Сэр Роберт воздел довольно толстый указующий перст.

– Только прихожанам церкви Святого Ансельма.

– Я уверена, что видела миссис Роджерс в церкви.

Речь шла о жене местного баронета. Она мне всегда нравилась. Приятная женщина с волнистыми седыми волосами, голубыми глазами и здоровым цветом лица, которая одевалась с таким вкусом, что за прилавком своей бакалейной лавки на Рыночной улице выглядела хозяйкой средневекового замка.

– Случайные посещения церкви еще не делают человека прихожанином! – возразил сэр Роберт. – Несколько месяцев назад миссис Роджерс сидела рядом со мной, и я хорошо помню, что она удрала сразу после причастия. Небось заявилась ради стаканчика бесплатного вина.

– По-моему, ты к ней несправедлив, – подала голос леди Помрой. – Бедная миссис Роджерс! Возможно, ей пришлось уйти, потому что уже тогда она чувствовала себя плохо. Женские болезни могут развиваться месяцами, даже годами.

Полковник Лестер-Смит вновь покраснел, явно опасаясь, что ее светлость пустится в описание своих собственных гинекологических проблем. Он сохранил какую-то детскую невинность, заставлявшую меня не раз спрашивать себя, а в курсе ли этот шестидесятилетний человек, откуда берутся дети. Лестер-Смит разглядывал носки своих ботинок. Оба были, как обычно, начищены до зеркального блеска, но… Я испуганно замерла. Ботинки были разные.

– Дело в том, – сэр Роберт выпятил живот, – что миссис Роджерс не слишком регулярно посещает церковную службу. А потому Анна Хардуэй не имела права тратить на нее деньги из цветочного фонда! И что еще более неприятно, я выяснил у церковного сторожа, что эти две женщины – родственницы. Можете все, – он обвел глазами собравшихся, а живот его раздулся еще больше, – называть меня жестоким, но я никогда не мог пройти мимо человеческой подлости! Разве не гласит герб Помроев: «Только правда, и ни грана лжи!»
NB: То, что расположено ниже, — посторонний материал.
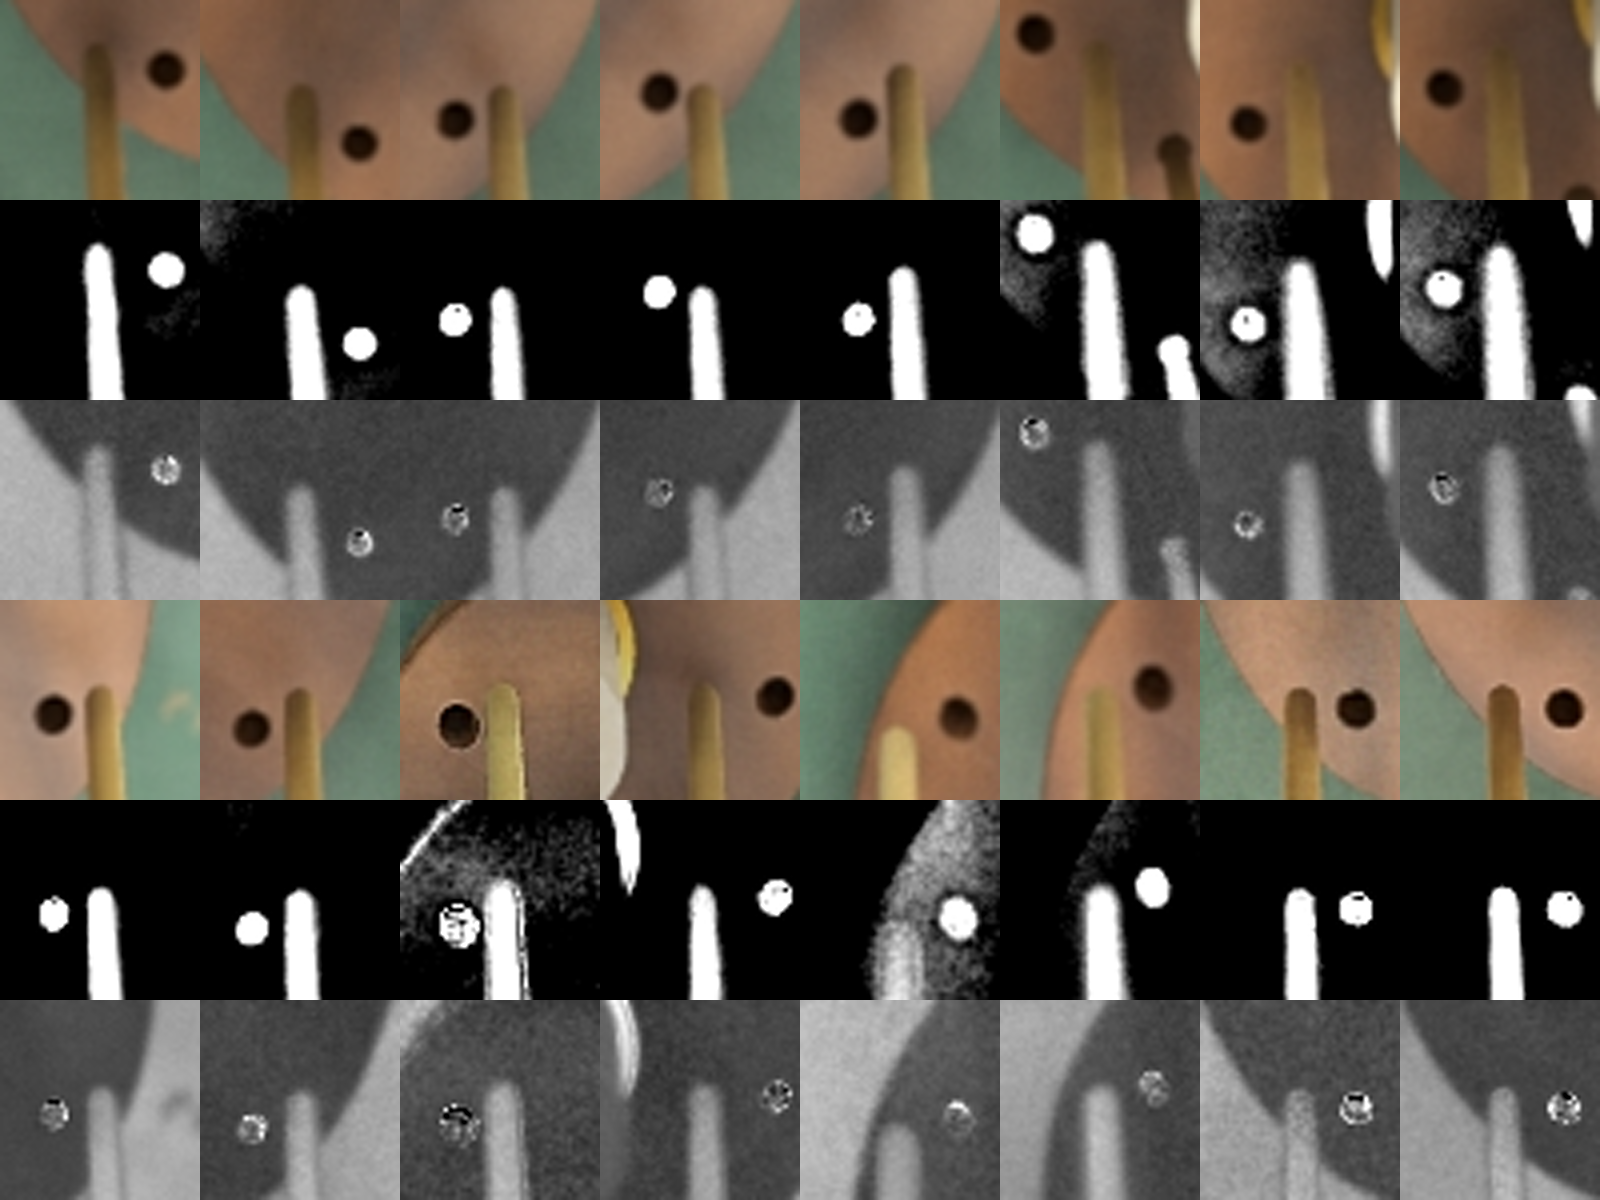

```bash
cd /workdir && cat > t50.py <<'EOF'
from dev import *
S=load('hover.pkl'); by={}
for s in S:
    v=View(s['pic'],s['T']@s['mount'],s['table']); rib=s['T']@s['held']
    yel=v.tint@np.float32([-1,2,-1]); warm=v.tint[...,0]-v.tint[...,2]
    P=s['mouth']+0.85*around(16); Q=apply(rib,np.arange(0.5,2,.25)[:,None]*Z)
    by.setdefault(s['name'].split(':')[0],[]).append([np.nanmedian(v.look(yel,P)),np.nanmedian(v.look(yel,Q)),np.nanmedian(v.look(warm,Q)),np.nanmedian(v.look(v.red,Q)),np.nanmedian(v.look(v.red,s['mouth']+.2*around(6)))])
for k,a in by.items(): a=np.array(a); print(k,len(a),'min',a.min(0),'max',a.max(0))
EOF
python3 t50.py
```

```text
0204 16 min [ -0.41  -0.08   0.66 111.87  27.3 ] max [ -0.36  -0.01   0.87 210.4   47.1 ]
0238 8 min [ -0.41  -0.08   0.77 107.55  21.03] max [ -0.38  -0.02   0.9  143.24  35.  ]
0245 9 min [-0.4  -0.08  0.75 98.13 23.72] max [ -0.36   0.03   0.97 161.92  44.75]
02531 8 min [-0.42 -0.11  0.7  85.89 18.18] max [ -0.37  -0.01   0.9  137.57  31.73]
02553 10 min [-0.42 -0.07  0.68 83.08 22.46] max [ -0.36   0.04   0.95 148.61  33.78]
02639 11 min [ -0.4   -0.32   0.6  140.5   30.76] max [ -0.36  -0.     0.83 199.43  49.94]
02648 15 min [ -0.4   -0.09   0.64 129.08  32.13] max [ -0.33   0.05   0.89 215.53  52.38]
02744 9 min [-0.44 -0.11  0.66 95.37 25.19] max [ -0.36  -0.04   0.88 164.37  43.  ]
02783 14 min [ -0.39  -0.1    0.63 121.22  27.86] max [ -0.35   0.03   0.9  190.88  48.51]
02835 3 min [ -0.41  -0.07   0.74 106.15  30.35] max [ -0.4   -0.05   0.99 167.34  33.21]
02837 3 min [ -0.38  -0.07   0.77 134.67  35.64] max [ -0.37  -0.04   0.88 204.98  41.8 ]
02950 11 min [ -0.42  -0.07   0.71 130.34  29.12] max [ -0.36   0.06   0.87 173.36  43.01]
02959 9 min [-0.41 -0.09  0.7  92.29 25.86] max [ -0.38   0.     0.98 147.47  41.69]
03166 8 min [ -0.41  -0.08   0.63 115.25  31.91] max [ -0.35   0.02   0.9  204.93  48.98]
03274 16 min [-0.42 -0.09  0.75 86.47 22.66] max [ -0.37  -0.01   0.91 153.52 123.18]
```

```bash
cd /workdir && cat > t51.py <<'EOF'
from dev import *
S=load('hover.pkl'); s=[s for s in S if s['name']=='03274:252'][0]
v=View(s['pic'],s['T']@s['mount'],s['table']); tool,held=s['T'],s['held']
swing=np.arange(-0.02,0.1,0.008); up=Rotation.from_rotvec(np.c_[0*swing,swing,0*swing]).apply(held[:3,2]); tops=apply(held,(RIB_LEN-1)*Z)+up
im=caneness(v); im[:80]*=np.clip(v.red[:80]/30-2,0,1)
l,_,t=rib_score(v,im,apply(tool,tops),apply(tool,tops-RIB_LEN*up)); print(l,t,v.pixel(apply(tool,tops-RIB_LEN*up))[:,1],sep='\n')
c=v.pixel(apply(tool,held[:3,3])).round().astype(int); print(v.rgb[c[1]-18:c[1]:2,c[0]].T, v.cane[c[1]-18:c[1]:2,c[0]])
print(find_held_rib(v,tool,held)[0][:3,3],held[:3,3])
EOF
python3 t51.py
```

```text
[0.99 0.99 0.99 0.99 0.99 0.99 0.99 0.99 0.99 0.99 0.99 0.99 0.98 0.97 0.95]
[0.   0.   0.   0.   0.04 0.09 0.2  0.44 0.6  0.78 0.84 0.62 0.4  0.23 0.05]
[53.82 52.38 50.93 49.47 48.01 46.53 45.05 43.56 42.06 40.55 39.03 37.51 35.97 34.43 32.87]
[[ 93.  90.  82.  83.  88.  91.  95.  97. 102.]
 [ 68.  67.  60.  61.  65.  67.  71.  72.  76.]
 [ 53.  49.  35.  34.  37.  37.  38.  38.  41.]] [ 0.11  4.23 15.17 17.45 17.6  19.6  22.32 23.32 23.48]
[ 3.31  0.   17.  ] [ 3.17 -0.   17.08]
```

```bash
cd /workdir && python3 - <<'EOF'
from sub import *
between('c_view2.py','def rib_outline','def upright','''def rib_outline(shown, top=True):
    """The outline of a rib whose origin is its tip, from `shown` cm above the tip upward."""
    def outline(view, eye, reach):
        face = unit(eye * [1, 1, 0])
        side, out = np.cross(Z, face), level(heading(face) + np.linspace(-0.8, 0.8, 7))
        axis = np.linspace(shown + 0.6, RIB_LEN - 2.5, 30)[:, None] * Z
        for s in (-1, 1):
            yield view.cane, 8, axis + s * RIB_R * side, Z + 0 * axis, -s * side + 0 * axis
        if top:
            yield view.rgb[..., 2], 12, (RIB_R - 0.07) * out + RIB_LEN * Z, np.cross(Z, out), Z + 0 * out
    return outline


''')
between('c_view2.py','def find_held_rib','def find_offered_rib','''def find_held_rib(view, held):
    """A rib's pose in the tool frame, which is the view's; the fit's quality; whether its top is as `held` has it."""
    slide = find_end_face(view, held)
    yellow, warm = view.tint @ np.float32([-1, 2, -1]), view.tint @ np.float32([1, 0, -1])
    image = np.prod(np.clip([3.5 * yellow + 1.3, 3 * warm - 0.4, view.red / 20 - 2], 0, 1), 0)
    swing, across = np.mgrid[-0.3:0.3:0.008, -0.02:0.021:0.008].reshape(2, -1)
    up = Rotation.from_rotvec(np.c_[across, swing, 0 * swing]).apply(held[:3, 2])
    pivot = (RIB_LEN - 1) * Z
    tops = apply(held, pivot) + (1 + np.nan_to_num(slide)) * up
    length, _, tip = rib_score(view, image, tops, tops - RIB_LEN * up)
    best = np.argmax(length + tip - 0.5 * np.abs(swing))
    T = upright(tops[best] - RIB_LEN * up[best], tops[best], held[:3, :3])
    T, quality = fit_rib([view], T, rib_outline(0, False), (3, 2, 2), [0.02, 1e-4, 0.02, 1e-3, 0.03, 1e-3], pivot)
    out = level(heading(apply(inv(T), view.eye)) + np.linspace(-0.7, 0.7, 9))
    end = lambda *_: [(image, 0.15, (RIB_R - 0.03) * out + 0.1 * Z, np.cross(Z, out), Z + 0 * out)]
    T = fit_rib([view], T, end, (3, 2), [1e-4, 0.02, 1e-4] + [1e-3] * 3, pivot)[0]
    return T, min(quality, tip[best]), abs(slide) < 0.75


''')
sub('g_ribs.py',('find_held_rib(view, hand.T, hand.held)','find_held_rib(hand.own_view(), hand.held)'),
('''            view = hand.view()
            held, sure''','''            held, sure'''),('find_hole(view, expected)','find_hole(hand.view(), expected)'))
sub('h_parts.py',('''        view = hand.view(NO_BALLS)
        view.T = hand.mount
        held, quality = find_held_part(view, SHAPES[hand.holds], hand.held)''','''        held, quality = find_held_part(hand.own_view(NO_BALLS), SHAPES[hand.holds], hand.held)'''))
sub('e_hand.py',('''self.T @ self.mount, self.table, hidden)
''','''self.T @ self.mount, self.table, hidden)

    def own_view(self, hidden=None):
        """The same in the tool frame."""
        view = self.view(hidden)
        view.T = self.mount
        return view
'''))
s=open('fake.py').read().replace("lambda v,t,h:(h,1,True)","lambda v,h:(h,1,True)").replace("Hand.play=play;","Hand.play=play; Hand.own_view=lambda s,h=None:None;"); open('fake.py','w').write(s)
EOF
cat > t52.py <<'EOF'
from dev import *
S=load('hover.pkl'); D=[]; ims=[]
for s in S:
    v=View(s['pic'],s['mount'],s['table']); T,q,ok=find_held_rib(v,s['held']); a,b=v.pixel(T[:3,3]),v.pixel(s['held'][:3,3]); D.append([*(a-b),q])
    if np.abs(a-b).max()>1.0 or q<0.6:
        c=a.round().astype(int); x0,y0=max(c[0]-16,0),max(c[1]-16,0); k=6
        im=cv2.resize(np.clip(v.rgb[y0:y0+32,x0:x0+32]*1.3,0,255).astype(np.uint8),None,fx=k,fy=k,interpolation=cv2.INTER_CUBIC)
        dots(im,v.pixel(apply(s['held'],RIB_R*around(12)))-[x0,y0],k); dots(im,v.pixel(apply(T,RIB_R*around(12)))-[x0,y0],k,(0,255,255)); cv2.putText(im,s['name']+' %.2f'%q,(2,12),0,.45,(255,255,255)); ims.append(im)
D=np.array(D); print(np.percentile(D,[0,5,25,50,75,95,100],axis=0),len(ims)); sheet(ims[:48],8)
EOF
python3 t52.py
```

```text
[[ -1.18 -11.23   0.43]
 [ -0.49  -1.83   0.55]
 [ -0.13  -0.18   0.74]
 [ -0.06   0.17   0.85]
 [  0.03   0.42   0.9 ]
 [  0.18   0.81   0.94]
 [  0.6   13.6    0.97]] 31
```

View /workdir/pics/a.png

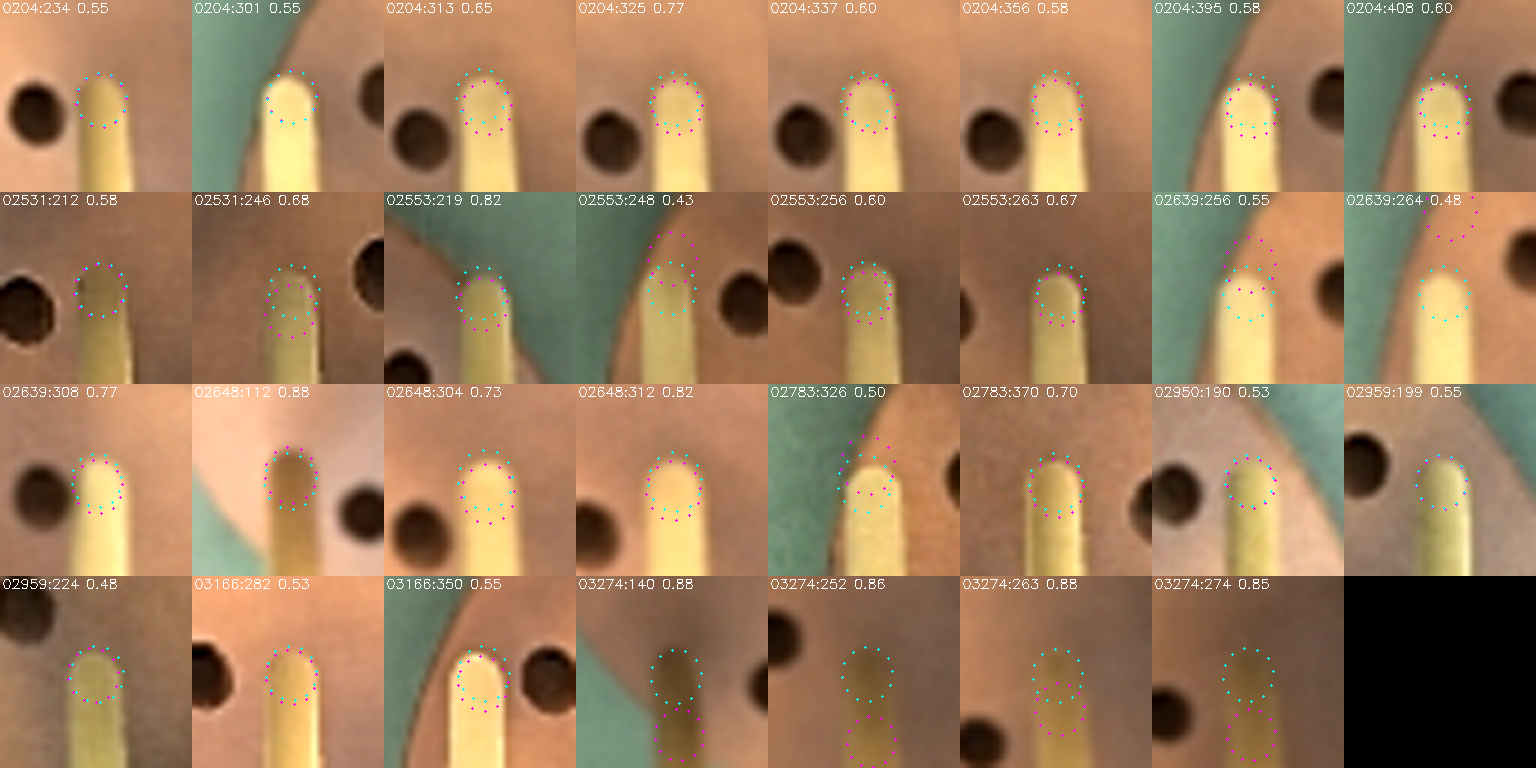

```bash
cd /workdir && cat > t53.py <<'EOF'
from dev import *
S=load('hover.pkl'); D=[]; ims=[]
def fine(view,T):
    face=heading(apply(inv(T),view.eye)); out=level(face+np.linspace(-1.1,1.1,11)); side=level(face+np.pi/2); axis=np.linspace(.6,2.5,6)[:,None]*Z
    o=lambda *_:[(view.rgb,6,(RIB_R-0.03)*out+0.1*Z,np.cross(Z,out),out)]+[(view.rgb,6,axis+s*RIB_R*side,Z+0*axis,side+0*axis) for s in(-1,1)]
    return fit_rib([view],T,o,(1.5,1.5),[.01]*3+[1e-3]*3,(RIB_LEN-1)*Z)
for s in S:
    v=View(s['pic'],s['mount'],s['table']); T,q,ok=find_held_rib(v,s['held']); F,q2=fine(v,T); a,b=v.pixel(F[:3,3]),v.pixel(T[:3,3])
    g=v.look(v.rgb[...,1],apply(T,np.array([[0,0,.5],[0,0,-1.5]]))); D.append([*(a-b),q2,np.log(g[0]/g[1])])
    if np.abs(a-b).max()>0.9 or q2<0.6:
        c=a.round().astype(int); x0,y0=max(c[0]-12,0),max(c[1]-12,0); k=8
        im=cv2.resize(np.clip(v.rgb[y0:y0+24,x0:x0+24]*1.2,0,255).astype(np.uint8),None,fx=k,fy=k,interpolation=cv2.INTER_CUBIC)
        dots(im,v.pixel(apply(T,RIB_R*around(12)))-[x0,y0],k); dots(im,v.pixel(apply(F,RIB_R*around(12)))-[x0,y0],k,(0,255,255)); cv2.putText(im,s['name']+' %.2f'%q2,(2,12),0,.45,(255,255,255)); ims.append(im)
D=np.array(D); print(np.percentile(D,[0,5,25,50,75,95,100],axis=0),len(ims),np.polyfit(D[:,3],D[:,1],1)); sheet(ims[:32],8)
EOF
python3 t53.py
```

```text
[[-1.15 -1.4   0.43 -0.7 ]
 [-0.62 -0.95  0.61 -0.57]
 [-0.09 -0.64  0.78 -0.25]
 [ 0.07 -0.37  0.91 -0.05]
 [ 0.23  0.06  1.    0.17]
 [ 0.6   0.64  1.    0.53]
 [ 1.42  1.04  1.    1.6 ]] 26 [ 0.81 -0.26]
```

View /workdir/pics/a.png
Похоже, у людей, которые придумывали девизы, фантазия иссякла раньше, чем они дошли до буквы П. Ее светлость смотрела прямо перед собой, Том Эльфусс уставился в потолок, а полковник Лестер-Смит не сводил взгляда со своих разномастных башмаков. Трудно сказать, о чем они думали. Что касается меня, то я либо слишком часто врала в жизни, либо постыдный эпизод из далекого детства, когда я проехалась в автобусе зайцем, ожесточил мое сердце, но речь сэра Помроя не нашла в моей душе должного отклика.